The hike started with a 30-minute uphill but became flatter afterward. I breathed heavily during the initial climb, but the trek was a lot easier than Rainbow Mountain in Cusco. We reached the lake in less than an hour and a half, which my guide claimed was a record. (I didn’t believe him for a second.)
My guide and I were the only people at the lake, so we were able to fully enjoy the tranquil setting and view of the Cordillera Blanca. The only noise came from a few ducks quacking and paddling in the lake.
My guide then led me to another viewpoint of the Cordillera Blanca.
Since I didn’t have any headaches or other serious symptoms during the hike, my guide cleared me for day trips at higher altitude.

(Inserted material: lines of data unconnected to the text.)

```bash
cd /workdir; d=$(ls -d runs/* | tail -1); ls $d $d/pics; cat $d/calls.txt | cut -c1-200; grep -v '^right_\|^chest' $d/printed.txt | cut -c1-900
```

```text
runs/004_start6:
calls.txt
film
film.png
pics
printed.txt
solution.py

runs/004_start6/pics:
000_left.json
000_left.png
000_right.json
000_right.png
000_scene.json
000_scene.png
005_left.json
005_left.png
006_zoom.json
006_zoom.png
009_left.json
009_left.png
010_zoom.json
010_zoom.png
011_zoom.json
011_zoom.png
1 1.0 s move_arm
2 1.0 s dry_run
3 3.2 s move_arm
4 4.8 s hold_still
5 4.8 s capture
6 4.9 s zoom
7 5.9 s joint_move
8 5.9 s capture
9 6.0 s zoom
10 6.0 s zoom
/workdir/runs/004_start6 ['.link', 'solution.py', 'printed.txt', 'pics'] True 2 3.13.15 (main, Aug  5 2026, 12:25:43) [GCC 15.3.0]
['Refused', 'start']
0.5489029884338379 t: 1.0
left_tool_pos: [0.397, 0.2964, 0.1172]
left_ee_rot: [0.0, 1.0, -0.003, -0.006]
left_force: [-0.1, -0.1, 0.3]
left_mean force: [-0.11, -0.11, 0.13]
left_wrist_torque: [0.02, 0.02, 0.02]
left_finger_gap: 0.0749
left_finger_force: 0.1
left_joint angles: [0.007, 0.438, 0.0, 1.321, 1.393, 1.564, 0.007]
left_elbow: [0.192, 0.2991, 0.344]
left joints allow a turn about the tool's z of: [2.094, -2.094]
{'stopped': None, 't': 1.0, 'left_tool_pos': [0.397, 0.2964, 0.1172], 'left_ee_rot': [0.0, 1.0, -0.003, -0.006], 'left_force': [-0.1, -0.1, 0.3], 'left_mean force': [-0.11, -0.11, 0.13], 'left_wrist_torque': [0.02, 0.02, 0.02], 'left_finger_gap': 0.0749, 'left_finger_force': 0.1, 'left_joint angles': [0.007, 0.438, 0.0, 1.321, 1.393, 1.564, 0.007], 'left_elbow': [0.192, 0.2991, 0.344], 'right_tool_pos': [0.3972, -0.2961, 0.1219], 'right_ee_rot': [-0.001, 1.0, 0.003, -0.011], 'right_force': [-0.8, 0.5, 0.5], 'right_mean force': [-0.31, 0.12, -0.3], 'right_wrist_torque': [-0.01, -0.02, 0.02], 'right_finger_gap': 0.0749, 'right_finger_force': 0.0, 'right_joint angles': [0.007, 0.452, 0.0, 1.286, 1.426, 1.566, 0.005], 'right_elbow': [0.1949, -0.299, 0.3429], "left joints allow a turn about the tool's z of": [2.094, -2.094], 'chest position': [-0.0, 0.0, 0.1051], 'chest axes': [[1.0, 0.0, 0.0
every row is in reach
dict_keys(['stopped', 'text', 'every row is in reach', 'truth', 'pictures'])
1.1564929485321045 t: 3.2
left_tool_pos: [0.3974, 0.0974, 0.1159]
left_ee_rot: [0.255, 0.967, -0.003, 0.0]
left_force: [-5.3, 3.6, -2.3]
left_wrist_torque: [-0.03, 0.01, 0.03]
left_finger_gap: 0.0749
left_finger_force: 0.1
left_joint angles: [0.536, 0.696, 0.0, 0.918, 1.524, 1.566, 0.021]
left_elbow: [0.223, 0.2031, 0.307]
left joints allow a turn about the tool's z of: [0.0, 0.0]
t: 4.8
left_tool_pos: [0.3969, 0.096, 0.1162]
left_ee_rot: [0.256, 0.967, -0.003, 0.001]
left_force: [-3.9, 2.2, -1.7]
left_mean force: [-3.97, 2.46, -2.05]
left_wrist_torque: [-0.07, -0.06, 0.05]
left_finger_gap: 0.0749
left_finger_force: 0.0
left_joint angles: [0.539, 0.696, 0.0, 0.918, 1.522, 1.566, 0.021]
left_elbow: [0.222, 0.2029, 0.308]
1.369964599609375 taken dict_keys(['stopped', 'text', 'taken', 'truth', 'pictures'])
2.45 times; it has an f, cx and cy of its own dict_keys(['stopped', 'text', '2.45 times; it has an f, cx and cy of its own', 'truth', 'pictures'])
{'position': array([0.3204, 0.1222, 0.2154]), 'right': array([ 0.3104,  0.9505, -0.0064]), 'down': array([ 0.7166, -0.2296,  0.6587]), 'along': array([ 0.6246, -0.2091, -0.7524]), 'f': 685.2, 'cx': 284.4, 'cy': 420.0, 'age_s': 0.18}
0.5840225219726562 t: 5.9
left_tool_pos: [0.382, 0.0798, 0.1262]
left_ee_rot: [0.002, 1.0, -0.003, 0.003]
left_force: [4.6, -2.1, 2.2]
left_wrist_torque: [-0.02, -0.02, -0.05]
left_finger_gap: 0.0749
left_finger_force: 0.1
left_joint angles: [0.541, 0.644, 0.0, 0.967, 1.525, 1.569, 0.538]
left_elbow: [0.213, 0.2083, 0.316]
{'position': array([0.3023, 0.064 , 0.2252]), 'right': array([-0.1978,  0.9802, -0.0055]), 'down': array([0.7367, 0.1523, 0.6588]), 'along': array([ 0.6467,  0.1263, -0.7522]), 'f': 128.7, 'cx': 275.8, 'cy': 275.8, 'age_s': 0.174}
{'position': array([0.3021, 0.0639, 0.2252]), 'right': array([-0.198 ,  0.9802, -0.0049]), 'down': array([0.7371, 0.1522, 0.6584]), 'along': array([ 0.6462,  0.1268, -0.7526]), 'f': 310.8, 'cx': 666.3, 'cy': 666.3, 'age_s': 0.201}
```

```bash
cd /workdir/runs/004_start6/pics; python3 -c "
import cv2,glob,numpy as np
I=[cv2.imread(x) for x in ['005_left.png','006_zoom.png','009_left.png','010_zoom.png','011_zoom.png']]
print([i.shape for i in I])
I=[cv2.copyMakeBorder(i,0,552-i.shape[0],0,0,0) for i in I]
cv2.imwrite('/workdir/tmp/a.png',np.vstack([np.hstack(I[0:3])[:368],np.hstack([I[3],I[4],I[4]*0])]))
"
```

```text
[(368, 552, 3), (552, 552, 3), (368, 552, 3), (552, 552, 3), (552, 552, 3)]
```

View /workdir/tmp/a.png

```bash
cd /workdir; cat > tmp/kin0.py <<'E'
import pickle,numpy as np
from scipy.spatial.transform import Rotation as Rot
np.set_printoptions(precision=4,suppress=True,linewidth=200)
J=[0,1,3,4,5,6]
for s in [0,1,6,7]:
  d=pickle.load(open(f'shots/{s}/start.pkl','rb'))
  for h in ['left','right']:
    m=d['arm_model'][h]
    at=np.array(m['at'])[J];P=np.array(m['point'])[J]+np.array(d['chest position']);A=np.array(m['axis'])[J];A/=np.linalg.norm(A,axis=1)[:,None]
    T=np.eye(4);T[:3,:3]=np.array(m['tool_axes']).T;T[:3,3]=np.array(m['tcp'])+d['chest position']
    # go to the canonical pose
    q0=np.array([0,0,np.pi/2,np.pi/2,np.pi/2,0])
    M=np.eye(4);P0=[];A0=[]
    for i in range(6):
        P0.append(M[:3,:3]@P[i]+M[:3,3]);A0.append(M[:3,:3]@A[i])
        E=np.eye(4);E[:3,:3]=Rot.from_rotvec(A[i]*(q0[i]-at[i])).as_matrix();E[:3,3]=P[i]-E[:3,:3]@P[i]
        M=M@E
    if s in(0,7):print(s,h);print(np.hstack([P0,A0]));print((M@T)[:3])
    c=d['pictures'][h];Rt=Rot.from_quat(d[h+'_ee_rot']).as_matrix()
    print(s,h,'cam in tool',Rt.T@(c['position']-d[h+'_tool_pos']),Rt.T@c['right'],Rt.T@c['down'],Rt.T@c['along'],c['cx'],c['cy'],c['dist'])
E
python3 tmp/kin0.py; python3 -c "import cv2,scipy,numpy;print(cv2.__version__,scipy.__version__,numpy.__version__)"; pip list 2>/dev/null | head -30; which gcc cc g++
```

I was thankful to have “passed” but was even happier to have spent a beautiful day outside with a fantastic guide.
The next day, I went on a full-day tour to Laguna Parón, which was located about three hours from Huaraz. If you’re looking for a less strenuous day trip, Laguna Parón is a great option. The most difficult part of the day was sitting in a van for more than six hours. (But, truth time: I passed out for most of the ride, so it was an excellent trip for me.)
Are the views worth the drive? You be the judge:
If you want a little exercise, you can climb to a viewpoint about 45 minutes from the shore. The climb isn’t too challenging, but you do have to be careful about where you place your feet. The lake is located more than 4,100 meters above sea level, so you might also get winded from the altitude, depending on how acclimatized you are.
If you just want to chill out at Parón, you can take a boat ride or walk on a flat path circling the lake. As I walked on the path, one of my tour mates had fun taking photos of the lake as seen from my sunglasses.
When my group visited Parón, we saw no more than five other visitors at the lake. Our guide explained that Parón isn’t promoted as heavily as other destinations around Huaraz, so you usually don’t have to battle for photos with other tour bus groups.
Laguna 69 is one of the most popular trips from Huaraz. If you want a workout, this is the lake for you. Laguna 69 is about 4,600 meters above sea level, and it takes about three hours to hike to the lake. The altitude can take a real toll if you aren’t acclimatized; some of my tour mates doubled over from headaches and gasped for air during the trek. (No judgment here–I could relate.)
According to my guides, here are some of the differences between Lagunas 69 and Parón:
- Parón is larger than 69.
- More visitors know about 69 than Parón, so 69 tends to be more crowded.
- Parón is all about the destination. 69 is all about the journey.
When guides kept making the point that Laguna 69 was “all about the journey,” I was like, “Uh…OK?” It sounded so new age and cheesy.
Then our group started the hike to Laguna 69. And I got it.
Magnificent scenery greets you at every step of the trail to Laguna 69. I stopped for photos every couple of minutes, taking a dozen shots of the same scene. “Wait, I need to capture this mountain at a slightly different angle!”
To add even more dramatic effect, you don’t actually see Laguna 69 until the last couple of minutes of the hike.
Laguna 69 is popular for a reason. It was unreal.
Although a couple of tour groups were at the lake, it was easy to find a secluded spot to soak in the views. Nothing beats mountain scenery.